Oliver Kazunga, Senior Business Reporter
MBCA Bank, one of Zimbabwe’s leading financial institutions, is set to avail $75 million working capital to local companies.
Funding remains a major hurdle to the growth of the local industry – presently operating below capacity – with an average 43 percent overall capacity utilisation, according to the Confederation of Zimbabwe Industries (CZI).
The bank confirmed the proposed plan in its financial statement for the year ended December 31, 2015 released last Friday.
“In addition to the lending on the MBCA balance sheet, the bank continues to benefit from the major shareholder’s technical support as well as a $75 million line of credit to provide commodity finance to Zimbabwe companies,” it said.
It is hoped that if advanced to industries, the $75 million credit line would go a long way in improving the companies’ operations on the back of the liquidity crisis in the country.
Zimbabwe’s re-engagement with the international financial institutions and successful implementation of structural reforms, the bank said, are expected to unlock opportunities for the country and enable medium to long-term growth.
During the period under review, MBCA’s capitalisation stood at $42,8 million and on target to meet the regulatory capital level of $100 million by December 31, 2020.
“Profit after tax grew by eight percent from $5,380 million in 2014 to $5,835 million in 2015, largely from net interest income, which increased by 10 percent to $14,753 million. This was as a result of the loan book, which increased by 11 percent,” it said.
The bank’s none interest revenue decreased by seven percent to $12,792 million primarily due to reduced transactional business from companies and individuals who were adversely impacted by low economic activity.

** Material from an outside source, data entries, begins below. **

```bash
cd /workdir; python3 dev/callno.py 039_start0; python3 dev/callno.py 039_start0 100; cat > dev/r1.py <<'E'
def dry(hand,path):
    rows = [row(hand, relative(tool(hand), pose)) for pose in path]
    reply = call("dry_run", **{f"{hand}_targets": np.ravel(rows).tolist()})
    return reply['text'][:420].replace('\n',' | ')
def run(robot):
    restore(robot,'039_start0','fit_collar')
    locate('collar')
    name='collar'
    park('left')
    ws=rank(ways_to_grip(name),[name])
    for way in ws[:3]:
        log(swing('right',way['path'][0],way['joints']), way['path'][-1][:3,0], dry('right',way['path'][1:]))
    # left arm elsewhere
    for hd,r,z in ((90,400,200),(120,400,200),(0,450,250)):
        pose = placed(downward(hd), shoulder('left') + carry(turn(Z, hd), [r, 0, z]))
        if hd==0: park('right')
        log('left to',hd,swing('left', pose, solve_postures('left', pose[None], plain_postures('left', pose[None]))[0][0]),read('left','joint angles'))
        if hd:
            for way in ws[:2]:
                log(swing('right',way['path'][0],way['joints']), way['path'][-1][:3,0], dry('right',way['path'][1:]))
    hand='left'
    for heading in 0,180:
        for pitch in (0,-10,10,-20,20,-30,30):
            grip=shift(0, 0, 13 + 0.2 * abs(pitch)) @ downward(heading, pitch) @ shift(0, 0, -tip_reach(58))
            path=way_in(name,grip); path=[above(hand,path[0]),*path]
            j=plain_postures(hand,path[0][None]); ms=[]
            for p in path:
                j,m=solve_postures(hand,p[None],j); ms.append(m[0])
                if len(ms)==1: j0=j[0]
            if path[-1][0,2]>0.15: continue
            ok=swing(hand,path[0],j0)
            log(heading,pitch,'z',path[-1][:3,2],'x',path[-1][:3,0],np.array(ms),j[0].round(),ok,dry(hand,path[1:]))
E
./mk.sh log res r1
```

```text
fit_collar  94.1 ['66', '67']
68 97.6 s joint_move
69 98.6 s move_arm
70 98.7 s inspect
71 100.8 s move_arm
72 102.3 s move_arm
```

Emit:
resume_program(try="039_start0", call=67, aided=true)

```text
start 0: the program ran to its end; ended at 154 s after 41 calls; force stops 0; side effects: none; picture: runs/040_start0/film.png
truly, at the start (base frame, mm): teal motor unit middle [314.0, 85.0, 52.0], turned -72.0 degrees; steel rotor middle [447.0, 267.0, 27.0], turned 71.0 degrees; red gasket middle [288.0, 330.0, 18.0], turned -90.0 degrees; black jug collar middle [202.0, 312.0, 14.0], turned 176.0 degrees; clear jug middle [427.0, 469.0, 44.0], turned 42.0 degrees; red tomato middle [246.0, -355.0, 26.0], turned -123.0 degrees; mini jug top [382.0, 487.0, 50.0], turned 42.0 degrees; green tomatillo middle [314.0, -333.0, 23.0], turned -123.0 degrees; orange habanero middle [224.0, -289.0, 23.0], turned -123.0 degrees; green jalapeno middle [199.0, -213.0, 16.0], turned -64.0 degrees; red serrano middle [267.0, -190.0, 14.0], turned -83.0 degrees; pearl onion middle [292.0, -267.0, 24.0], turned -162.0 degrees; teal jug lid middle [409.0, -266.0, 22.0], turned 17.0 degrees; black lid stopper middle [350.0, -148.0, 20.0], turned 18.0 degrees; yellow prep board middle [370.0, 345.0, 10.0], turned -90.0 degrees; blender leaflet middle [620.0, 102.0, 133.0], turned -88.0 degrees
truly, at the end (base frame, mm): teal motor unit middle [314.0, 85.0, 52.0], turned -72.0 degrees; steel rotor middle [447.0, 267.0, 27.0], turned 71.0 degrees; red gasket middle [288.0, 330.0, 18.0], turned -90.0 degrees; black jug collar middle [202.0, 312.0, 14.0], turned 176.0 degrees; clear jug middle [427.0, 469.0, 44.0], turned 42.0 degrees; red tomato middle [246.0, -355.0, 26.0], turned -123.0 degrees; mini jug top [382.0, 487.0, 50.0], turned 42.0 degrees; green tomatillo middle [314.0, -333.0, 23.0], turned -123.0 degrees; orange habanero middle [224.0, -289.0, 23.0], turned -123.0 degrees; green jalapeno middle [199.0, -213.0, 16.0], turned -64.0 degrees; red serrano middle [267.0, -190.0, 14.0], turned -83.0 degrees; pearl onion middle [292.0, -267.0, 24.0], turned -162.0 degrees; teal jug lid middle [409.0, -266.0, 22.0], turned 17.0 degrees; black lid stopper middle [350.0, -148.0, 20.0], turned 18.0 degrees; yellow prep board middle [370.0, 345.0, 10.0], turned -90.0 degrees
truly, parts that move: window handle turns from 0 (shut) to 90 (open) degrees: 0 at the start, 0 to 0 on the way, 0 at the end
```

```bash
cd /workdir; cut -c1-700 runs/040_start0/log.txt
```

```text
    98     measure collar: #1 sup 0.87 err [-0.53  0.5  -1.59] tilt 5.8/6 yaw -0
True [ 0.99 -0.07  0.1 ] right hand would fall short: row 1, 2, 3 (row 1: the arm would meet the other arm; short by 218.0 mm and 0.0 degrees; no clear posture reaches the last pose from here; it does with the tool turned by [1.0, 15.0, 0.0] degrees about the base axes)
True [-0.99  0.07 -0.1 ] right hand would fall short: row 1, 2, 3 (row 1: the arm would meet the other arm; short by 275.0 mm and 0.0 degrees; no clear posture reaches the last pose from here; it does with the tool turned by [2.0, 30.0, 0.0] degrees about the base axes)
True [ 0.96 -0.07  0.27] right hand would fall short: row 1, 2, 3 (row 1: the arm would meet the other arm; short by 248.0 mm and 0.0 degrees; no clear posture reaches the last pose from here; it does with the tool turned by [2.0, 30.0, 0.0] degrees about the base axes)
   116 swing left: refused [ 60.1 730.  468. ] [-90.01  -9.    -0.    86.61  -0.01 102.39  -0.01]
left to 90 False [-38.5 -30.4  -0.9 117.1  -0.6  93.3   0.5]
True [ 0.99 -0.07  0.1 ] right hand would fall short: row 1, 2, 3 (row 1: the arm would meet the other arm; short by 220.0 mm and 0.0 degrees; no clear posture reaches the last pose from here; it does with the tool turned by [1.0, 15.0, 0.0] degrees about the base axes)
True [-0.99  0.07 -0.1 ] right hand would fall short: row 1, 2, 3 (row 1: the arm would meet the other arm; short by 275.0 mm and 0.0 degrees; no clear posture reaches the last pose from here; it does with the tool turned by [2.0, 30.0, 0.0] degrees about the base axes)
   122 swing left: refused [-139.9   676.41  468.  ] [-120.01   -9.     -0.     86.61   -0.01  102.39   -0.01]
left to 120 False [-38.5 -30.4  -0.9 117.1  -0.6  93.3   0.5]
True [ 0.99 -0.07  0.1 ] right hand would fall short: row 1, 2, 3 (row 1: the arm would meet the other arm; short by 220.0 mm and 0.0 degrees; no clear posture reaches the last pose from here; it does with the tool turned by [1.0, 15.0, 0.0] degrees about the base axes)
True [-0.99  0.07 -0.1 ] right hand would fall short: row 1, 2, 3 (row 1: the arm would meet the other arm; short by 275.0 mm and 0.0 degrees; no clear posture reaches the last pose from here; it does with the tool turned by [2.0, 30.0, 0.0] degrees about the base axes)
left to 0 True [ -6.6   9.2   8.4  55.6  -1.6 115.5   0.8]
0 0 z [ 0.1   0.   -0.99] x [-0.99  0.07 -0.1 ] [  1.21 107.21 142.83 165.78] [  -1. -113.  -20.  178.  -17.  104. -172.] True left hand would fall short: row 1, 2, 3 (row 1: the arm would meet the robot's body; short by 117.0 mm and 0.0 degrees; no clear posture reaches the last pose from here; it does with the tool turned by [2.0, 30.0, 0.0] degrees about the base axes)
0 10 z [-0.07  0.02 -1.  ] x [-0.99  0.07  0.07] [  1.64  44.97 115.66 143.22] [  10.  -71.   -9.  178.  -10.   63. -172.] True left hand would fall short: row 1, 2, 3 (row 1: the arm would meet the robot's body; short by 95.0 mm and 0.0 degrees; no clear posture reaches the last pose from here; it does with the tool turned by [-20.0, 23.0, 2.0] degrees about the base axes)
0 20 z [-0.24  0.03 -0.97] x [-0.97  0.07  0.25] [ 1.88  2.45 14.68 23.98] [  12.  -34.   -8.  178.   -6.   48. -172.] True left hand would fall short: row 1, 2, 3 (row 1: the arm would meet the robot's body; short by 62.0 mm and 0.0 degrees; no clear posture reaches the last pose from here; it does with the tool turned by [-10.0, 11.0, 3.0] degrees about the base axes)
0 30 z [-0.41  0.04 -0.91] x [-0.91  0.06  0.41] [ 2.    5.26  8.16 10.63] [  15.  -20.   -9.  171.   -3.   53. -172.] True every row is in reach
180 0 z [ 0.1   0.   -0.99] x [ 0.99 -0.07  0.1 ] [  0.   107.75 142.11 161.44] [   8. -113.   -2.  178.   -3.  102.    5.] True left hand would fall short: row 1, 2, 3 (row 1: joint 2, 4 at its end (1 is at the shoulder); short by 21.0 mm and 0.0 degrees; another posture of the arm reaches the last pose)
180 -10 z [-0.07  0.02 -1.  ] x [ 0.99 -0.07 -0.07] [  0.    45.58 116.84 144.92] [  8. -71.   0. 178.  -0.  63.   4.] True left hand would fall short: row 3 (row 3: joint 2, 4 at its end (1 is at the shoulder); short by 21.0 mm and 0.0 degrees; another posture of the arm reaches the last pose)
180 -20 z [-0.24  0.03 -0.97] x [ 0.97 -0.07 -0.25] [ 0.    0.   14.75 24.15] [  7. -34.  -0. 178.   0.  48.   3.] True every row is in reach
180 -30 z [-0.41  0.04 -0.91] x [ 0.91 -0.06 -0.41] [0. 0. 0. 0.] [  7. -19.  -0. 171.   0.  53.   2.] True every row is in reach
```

Last year, MBCA Bank’s balance sheet grew to $243,8 million from $188,9 million primarily due to growth in the loan book and treasury bills, which grew by 11 percent and 32 percent respectively.
“The bulk of the treasury bills were Afrexim Bank trade debt backed securities. Loans and advances to customers constituted 42 percent of the total balance sheet, compared to 49 percent in 2014. The growth in cash and cash equivalents was to ensure that the bank was adequately resourced to meet the growing requirements for cash by our customers at year end.”
The bank’s total deposits have grown by 39 percent to $193,2 million from $139 million in line with its asset growth.